The Commonwealth contends that defendant was “unavailable” for purposes of Rule 1100(d)(1) from the date the complaint was filed, August 7, 1975, until the October 13, 1975 waiver оf extradition proceedings, a period of sixty-seven days.
Hence, the Commonwealth’s position is that trial began on April 9, 1976, exactly 179 days after the extradition waiver occurred. We agree. The record of the Rule 1100 hearing reveals that the Commonwealth pursued, in an adequately timely manner, a reasonable procession of efforts tо execute the arrest warrant. The “due diligence” required of police does not demand perfect vigilance and punctilious care, but rather a reasonablе effort.

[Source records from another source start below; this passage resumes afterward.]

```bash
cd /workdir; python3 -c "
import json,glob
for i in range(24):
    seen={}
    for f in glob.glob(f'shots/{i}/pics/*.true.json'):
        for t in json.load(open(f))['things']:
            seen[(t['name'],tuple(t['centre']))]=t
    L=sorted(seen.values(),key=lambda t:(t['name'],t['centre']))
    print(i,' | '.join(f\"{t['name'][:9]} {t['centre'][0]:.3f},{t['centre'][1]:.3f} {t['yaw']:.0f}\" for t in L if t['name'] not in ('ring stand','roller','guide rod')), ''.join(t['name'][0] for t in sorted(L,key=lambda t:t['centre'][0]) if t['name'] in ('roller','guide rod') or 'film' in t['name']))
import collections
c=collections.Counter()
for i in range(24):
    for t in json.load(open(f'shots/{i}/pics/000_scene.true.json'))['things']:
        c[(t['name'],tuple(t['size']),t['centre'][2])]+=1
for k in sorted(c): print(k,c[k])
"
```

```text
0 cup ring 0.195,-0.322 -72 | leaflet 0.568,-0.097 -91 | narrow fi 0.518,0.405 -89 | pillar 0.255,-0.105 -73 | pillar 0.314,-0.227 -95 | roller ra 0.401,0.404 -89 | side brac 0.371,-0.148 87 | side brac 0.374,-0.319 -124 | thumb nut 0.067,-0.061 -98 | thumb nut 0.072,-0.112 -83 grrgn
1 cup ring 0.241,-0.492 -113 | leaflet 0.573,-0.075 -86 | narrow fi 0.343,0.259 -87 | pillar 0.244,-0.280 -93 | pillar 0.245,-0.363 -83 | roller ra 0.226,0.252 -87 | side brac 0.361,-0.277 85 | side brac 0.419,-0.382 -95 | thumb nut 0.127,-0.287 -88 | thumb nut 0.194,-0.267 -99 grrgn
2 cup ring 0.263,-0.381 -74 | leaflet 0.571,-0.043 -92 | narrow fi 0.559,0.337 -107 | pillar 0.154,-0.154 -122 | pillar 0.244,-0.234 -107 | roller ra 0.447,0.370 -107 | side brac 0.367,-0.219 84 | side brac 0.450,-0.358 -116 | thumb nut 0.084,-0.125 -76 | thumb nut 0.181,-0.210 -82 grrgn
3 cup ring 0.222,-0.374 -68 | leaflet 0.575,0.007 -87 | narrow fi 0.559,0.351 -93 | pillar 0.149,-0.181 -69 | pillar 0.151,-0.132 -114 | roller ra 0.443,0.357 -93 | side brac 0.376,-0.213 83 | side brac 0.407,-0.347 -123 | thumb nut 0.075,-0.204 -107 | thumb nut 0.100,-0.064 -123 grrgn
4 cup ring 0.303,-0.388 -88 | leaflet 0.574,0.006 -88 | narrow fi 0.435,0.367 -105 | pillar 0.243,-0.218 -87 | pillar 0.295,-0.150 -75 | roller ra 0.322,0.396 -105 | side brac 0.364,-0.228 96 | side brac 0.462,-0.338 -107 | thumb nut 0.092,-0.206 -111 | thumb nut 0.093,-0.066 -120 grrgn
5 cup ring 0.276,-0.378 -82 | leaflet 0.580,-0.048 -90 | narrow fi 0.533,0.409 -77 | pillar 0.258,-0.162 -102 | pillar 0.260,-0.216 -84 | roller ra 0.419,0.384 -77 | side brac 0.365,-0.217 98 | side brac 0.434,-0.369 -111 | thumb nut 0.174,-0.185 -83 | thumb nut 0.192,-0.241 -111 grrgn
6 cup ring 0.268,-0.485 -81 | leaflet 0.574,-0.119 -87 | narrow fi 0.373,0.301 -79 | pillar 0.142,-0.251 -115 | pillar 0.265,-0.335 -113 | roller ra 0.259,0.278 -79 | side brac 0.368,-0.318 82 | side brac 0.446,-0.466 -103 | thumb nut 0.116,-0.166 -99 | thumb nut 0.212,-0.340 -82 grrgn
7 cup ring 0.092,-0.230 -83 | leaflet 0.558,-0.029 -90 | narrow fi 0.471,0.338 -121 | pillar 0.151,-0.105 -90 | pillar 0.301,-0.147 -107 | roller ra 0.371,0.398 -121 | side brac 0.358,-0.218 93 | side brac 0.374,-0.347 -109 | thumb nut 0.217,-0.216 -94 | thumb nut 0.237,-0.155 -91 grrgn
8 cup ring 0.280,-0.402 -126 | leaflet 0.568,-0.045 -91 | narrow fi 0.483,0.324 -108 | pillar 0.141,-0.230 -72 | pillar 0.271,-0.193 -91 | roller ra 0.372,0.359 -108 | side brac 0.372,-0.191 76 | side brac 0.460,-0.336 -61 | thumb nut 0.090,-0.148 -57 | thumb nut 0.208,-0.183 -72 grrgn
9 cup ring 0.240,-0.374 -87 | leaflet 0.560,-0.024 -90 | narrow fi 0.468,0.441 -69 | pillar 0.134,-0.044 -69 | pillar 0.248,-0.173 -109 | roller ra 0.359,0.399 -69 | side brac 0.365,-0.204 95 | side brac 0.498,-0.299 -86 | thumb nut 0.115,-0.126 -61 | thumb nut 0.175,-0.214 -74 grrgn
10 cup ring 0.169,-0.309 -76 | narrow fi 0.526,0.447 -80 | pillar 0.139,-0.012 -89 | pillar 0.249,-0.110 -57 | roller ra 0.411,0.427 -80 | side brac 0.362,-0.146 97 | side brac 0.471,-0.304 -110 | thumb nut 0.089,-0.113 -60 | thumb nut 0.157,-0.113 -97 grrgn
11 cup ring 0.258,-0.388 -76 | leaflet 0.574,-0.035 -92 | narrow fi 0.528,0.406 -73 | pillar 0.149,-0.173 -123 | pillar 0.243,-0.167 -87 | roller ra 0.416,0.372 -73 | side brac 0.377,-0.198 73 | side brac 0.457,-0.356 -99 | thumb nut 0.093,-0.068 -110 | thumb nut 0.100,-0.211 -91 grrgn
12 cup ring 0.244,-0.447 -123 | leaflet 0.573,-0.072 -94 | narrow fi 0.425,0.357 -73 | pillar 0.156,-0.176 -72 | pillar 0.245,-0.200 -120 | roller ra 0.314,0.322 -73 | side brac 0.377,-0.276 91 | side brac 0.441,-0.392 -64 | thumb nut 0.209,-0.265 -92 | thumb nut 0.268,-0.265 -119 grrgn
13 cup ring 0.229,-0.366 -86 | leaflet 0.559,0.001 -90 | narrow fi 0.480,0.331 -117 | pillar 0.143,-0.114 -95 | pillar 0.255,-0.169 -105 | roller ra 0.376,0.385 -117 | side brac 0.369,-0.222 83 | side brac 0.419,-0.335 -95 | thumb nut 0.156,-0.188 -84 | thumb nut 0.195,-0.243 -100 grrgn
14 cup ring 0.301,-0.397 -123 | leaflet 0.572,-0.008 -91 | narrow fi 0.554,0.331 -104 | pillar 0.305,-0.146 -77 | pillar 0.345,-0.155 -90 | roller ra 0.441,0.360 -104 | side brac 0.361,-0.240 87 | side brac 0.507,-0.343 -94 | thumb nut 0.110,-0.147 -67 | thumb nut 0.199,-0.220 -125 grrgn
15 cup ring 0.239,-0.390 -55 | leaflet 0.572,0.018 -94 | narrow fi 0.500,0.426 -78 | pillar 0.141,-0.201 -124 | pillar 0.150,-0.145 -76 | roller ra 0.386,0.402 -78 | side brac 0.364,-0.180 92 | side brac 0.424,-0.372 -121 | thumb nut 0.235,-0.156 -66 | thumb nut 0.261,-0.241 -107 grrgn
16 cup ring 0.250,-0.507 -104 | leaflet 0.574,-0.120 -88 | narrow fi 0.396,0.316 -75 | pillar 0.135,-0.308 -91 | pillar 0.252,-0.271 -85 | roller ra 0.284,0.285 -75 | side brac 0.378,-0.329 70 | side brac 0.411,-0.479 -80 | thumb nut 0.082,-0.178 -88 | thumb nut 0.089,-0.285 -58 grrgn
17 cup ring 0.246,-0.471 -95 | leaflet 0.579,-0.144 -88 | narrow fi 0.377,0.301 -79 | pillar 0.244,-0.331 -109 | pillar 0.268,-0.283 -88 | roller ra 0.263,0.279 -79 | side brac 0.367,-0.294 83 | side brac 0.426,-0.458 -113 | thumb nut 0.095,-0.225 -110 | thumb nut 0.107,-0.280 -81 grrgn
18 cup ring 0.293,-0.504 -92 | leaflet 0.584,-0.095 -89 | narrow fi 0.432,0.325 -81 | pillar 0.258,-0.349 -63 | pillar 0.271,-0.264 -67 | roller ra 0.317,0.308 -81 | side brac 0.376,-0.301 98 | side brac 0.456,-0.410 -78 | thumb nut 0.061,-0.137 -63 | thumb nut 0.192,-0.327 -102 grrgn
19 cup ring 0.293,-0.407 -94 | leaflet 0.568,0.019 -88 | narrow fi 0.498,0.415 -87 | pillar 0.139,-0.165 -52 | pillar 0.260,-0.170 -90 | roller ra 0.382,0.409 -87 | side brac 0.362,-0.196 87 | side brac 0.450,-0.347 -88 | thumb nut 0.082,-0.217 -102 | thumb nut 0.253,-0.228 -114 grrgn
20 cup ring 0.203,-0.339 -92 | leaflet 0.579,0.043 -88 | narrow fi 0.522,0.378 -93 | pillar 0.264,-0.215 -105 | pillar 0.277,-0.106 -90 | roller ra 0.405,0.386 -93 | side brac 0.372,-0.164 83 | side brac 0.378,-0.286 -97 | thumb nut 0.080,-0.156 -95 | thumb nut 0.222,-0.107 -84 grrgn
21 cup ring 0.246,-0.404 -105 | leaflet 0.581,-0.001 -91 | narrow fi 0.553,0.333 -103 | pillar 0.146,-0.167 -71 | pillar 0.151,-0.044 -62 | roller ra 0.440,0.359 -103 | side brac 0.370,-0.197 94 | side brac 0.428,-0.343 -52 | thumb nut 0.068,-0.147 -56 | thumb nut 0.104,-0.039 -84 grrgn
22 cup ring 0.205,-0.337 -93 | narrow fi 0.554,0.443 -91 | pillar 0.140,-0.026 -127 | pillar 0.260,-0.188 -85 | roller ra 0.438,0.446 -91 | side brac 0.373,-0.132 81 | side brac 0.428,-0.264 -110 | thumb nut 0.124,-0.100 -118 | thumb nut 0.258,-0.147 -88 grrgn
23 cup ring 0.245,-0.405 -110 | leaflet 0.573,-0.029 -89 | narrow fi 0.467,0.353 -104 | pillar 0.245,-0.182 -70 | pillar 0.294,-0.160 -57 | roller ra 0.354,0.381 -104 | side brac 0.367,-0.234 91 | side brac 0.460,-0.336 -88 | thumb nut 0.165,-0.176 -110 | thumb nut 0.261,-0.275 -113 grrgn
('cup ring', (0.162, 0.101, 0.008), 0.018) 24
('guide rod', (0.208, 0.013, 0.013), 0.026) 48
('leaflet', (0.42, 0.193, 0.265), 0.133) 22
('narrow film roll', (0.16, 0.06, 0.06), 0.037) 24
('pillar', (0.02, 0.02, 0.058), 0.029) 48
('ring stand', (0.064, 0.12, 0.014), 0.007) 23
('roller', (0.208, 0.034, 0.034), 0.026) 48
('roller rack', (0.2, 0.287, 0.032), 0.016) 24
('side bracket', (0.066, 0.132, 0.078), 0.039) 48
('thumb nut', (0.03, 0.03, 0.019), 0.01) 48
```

See Commonwealth v. Mitchell, supra. Evaluated by this standard, the efforts expended did not fall below the minimal standard of conduct ensured by Rule 1100. Defendant voluntarily absented himself from Pennsylvania on August 6, 1975 and efforts immediately commenced to secure his return. Those efforts, following defendant’s August 14, 1975 refusal to return to Philadelphia, took the form of preparations for extradition.
In view оf these facts, we need not decide whether the inference is warranted that defendant continued to “contest extradition”, within the meaning of the Comment of Rule 1100(d)(1), supra, on every day until a formal waiver occurred on October 13, 1975. The Comment to Rule 1100(d)(1) states that the causes of “unavailability” discussed therein, including “contesting extradition”, are “in addition to any other circumstances precluding the availability of the defendant . . . ” The facts of the instant case demonstrate that defendant was “unavailable” despite the Commonwealth’s exercise of due diligence: nothing further is required to invoke the time exclusion prescribed by Rule 1100(d)(1). Common sense, the public interest, and justice demand that a defendant not be permitted the windfall of an absolute dismissal under Rule 1100 when he voluntarily *408 absents himself from this jurisdiction, refuses to return, and due diligence by law enforcement authorities fails to secure his return.
Under Rule 1100(d), there is to be excluded in computing the period for commencement of trial only the period of delay that resulted from the defendant’s unavailability.
Commonwealth v. Morgan,
Order reversed; Judgment of sentence reinstated.
Notes
. On the instant appeal, defendant has also raised assertions of ineffectiveness of trial counsel involving failure to object to alleged deficiencies in the manner the court (1) instructed the jury on elements of murder of the third degree, (2) informed the jury of permissible verdicts, and (3) conducted voir dire. After a review of these claims, we find them to be devoid of merit.